5- Como diagnosticar
Por ser uma doença assintomática, sua presença só é descoberta no check-up anual ou no exame para doação de sangue. O teste também pode ser solicitado quando o médico suspeita da presença do vírus por causa de sintomas difusos como uma fadiga inexplicável, náusea, perda de apetite, dor de estômago e diarréia sem causas específicas.
Os casos mais avançados podem apresentar urina amarela escura e fezes claras, olhos e pele amarelados (icterícia) e ascite (barriga d'água). Entretanto, o principal método de diagnóstico para a hepatite C é um exame de sangue conhecido como teste de sorologia para anti-HCV. Se o teste revelar a presença do anticorpo, é sinal que houve contágio com o microorganismo. Após a infecção, o exame torna-se positivo entre 20 e 150 dias (em média são 50 dias). Antes disso, um paciente infectado pode receber um "falso negativo".
6- Maneiras de eliminar o vírus
De cada 100 pessoas contaminadas, cerca de 20% eliminam o vírus espontaneamente, sem nenhum medicamento. Para quem não faz parte desse grupo, existe tratamento eficaz para acabar com a doença. Por isso, o primeiro passo ao descobri-la é procurar um hepatologista, gastroenterologista ou infectologista. Mas o sucesso do tratamento depende de alguns fatores.
O primeiro é a carga viral. Quanto menor for a quantidade de vírus da hepatite C instalados no fígado, maiores as chances de cura. A segunda: quanto menos tempo de infecção, menor a cronicidade da doença e o risco de lesões permanentes no fígado, e melhor a resposta do organismo ao tratamento realizado. O tipo da cepa viral também influi no prognóstico.
Os genótipos do tipo 2 apresentam 90% de chance de cura, enquanto o tipo 3 tem 80% de probabilidade de ser eliminado do fígado. "Já o genótipo tipo 1, presente em 70% dos casos no Brasil, é o mais difícil de ser eliminado", avisa Sette Junior.
7- Tratamento medicamentoso
O tratamento baseia-se na combinação de dois medicamentos: o interferon peguilado e a ribavirina. O primeiro é uma proteína naturalmente produzida pelo organismo para fortalecer o sistema imunológico e é administrada na forma subcutânea.
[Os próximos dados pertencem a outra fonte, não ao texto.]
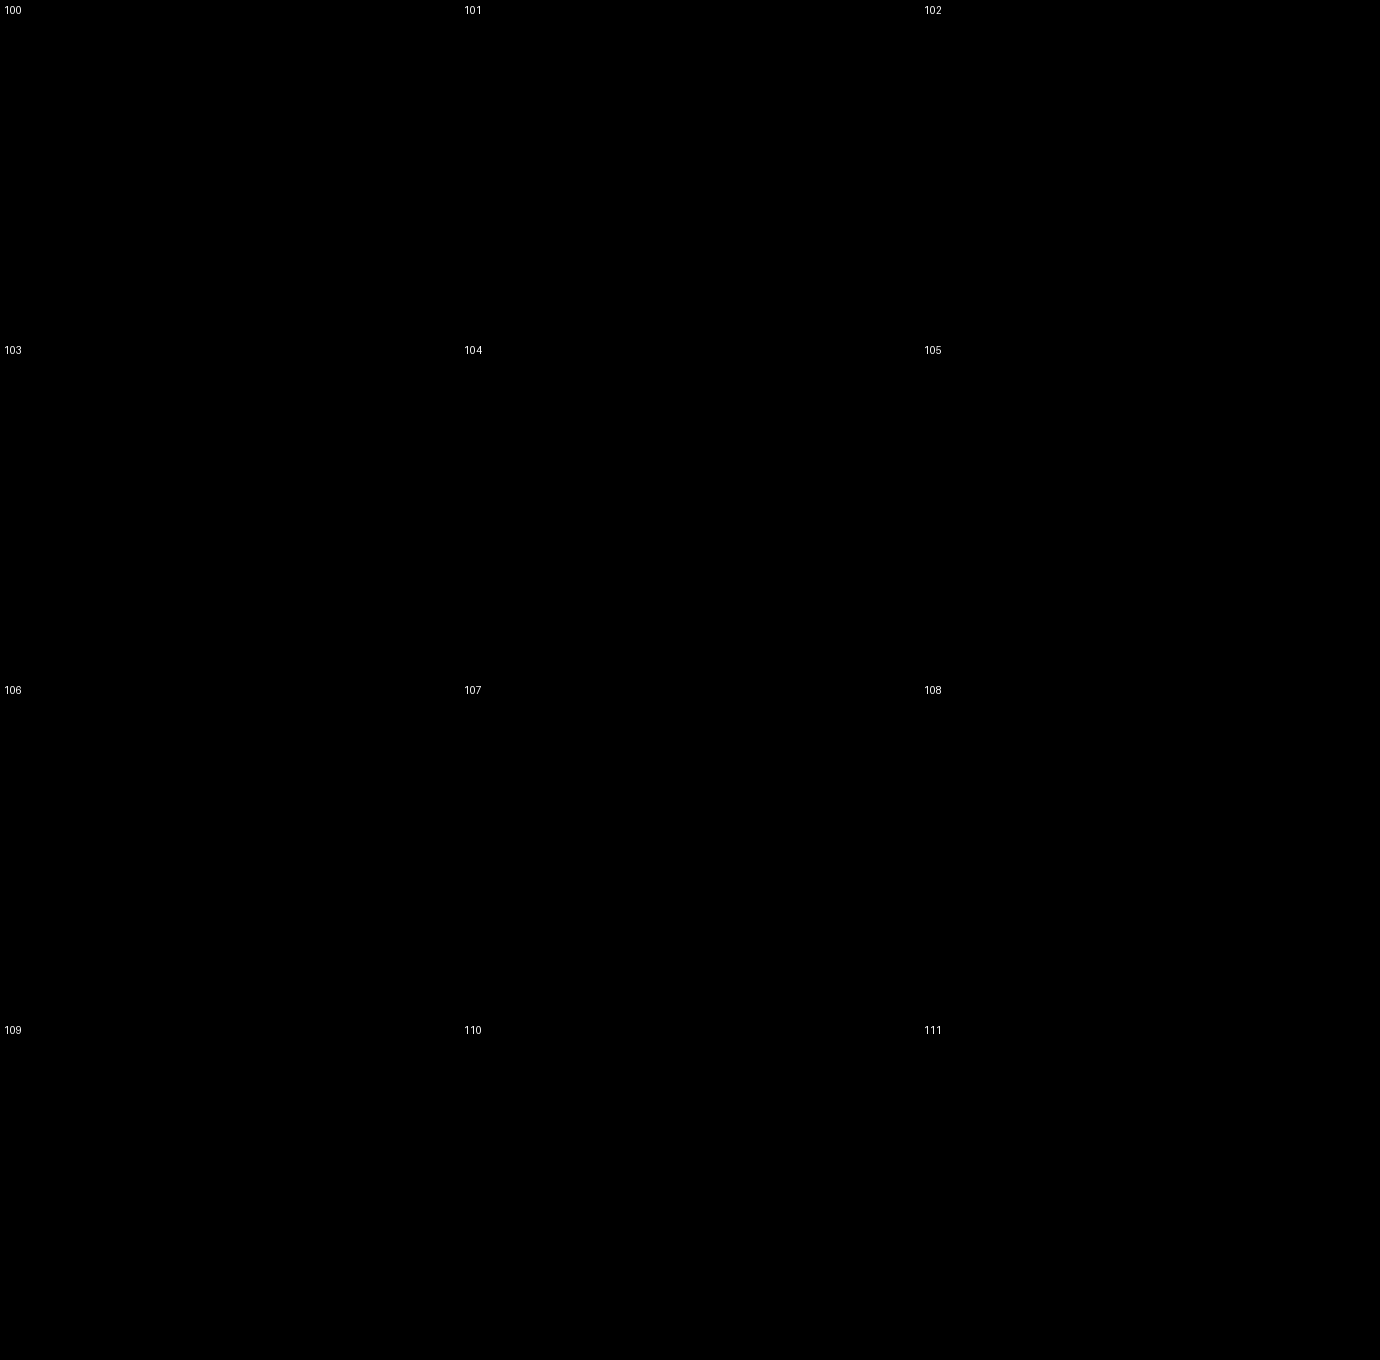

Já a ribavirina é um antiviral que potencializa a ação do interferon e é antiinflamatória. A duração da terapia dependerá do tipo de vírus da hepatite C. "Um exame específico, que quantifica a presença do vírus no sangue, nos dá um indício do prognóstico. Esse exame precisa ser feito antes do início do tratamento. Depois, realiza-se um segundo teste um dia antes da quinta dose dos medicamentos. Se a carga viral for negativa, pode-se dizer que o paciente tem 96% de chances de cura", explica o hepatologista. Além da baixa viremia no sangue, também é importante que o paciente não apresente lesões como fibrose avançada no fígado.